As the Good Lord would have it, I married a woman who not only possessed a highly developed sense of romanticism around birth, but also aspired to deliver naturally. “So let me get this straight … you want it to be more painful?” I remember asking early on, trying to bridge the cognitive gap.
Years passed. Conversations were had. Concessions were made.
Since then we’ve set sail on four natural birth attempts, most recently in 2019. Three successful. And two at home. I’m no longer a newbie. I can assemble a birthing tub faster than you can say “the cervix has ripened.”
You’d think by this point we’d be on the same page about the travails of a home birth – the tarps to contain the carnage, the sleeplessness, the guttural noises, etc. That has not proven the case. I thought I was on crazy pills when my wife waxed poetic about the beautiful memories she had of her birth experiences. Then the reason for the dissonance struck me – after that bundle of joy exits the birth canal, one of us is left basking in a massive release of rose-colored dopamine afterglow. The other is on his knees mopping afterbirth fluids off the ground.
Those dynamics are unlikely to change. So what conclusions can we draw from here?

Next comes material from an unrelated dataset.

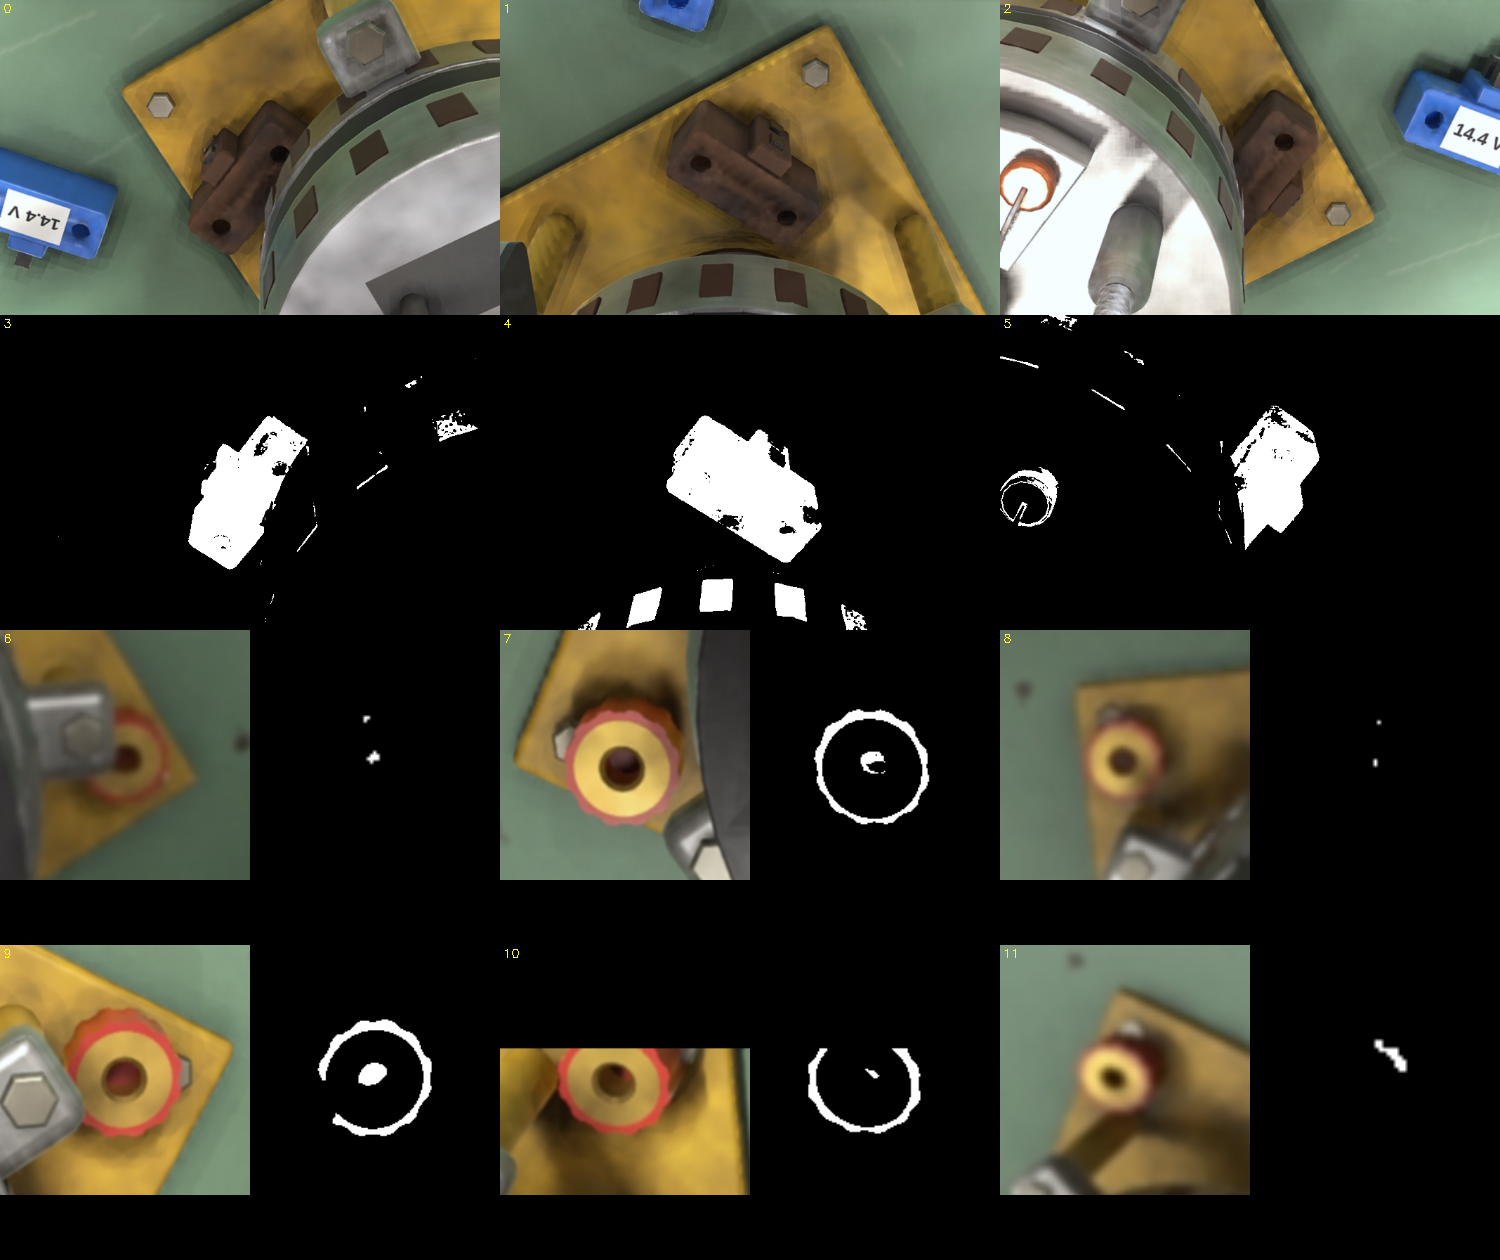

If I don’t like labor and delivery, am I still a good father? If I’d rather storm the beaches of Normandy than assist in a natural birth, can I still be a good a good husband? Is it possible I will never learn the proper amount of pressure to apply to my laboring wife’s sacrum? The answer to all these questions is a resounding yes.
Bottom line: You can still be thoroughly supportive of your wife’s birth plan and remain an unabashed “outsider.” The acts of loving your children and loving the mechanism through which they’re brought into the world are wholly exclusive from one another.
So what do we do? What is the way forward? Glad you asked. A few tips from this battle-scarred veteran …
Educate yourself as best you can. Stay engaged in the process. Your spouse will notice. Be especially aware of your body language. Resist the temptation to make snide remarks (I’ve paid dearly for this one). Know that with birthing decisions, she owns 51% of the company. You need to get comfortable deferring when it’s within reason. It is most often likely that soon-to-be mothers, unlike fathers, have had dreams related to their children’s birth for most of their lives. Those are dreams you want to help facilitate. Appreciate the fact that there are OB/GYNs, midwives, and doulas out there who are consummate professionals. Go find one of them, listen to them, and let them do the heavy lifting. Lastly, fake it till you make it. That’s right – take the anxiety, fear and aversion, tuck it way down deep in your gut and process it later. Tackle that labor and delivery with a manufactured smile, a quickness to serve, and (highly recommended) a glass or two of wine.
Ultimately, though, accept that you are who you are. And nothing is likely to change that.
“Dad, would you like to come see the head crowning? Catch the baby? Cut the cord?”
Thank you, no. I’m good up here. You all cover the business with the nether-regions and I’ll take over from there through college.